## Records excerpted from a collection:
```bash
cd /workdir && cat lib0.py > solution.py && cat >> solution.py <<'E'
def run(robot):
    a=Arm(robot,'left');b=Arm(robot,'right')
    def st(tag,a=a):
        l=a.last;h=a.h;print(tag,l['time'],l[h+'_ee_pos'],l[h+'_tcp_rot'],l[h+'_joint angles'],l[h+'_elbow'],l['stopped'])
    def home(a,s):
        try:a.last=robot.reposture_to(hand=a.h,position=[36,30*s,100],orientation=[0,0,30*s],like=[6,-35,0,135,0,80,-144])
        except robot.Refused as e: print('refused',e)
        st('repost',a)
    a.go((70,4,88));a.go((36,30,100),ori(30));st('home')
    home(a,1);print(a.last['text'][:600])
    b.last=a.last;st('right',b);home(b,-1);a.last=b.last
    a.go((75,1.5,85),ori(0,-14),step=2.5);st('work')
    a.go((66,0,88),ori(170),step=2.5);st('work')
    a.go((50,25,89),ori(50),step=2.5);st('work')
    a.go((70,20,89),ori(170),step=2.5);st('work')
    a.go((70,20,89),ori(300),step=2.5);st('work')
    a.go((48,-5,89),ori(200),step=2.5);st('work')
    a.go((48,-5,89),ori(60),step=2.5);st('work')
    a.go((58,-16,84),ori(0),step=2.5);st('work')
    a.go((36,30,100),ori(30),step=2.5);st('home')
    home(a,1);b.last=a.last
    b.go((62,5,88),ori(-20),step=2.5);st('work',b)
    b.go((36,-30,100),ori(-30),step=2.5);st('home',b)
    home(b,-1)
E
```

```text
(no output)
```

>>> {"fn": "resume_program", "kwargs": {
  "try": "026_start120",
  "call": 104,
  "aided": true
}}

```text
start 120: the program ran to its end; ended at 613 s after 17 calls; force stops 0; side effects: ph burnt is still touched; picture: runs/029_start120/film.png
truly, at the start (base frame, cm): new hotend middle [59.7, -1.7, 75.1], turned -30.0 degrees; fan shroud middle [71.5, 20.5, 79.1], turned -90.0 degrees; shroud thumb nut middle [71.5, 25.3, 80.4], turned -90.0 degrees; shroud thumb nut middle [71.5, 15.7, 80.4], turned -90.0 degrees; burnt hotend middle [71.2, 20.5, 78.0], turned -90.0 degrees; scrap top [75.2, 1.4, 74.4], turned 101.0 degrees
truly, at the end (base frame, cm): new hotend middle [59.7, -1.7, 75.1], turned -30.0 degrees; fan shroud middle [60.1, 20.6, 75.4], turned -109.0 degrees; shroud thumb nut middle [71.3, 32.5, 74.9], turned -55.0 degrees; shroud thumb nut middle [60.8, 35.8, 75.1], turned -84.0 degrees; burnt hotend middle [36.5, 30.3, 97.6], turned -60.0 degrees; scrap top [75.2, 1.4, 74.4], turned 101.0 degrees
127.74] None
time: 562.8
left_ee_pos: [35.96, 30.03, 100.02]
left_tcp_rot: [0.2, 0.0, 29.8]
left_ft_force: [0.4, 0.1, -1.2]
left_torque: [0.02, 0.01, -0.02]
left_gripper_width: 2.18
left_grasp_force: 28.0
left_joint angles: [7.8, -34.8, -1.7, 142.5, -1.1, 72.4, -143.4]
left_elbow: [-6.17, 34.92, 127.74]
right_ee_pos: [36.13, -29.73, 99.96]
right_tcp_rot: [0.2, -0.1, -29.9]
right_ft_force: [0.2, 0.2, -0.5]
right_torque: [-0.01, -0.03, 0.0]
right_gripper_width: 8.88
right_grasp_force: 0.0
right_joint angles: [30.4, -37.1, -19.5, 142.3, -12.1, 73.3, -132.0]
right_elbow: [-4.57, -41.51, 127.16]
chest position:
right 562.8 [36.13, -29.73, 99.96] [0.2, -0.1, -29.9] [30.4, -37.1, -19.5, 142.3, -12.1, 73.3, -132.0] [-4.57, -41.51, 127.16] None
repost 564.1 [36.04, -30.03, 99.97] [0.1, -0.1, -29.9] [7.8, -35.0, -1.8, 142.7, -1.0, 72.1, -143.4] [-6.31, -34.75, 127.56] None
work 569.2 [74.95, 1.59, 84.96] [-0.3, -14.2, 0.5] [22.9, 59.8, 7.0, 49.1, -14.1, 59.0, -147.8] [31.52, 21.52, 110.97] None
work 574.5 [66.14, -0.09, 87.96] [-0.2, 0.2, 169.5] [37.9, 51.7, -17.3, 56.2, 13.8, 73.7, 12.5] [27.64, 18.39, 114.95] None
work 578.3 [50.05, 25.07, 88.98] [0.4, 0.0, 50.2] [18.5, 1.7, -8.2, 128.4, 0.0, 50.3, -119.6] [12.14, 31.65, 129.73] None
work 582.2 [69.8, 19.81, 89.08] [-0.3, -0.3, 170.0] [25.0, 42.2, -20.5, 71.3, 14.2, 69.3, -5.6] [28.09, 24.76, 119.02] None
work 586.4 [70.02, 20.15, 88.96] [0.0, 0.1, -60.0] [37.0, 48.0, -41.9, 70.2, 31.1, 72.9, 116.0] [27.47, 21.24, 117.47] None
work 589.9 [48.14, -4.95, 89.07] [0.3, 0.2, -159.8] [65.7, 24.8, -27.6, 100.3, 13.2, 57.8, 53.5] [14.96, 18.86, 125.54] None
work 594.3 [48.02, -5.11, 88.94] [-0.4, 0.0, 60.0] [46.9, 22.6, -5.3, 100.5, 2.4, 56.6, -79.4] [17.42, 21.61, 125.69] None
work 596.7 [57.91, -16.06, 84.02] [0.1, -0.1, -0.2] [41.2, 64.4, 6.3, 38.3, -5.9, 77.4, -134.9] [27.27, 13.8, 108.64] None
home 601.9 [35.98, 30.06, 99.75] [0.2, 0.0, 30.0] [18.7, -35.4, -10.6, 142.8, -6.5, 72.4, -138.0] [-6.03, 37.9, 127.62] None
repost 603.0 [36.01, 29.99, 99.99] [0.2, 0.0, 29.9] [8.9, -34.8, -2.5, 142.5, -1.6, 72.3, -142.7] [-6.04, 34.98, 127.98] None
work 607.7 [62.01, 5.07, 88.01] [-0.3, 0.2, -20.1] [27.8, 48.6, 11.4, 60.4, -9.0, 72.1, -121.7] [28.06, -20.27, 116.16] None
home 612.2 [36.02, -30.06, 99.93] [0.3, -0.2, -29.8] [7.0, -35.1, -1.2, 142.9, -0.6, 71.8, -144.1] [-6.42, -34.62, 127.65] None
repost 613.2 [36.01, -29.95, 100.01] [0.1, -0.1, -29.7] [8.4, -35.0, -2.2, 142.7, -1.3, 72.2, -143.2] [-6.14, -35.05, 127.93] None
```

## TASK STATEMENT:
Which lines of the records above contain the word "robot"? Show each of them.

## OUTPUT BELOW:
def run(robot):
    a=Arm(robot,'left');b=Arm(robot,'right')
        try:a.last=robot.reposture_to(hand=a.h,position=[36,30*s,100],orientation=[0,0,30*s],like=[6,-35,0,135,0,80,-144])
        except robot.Refused as e: print('refused',e)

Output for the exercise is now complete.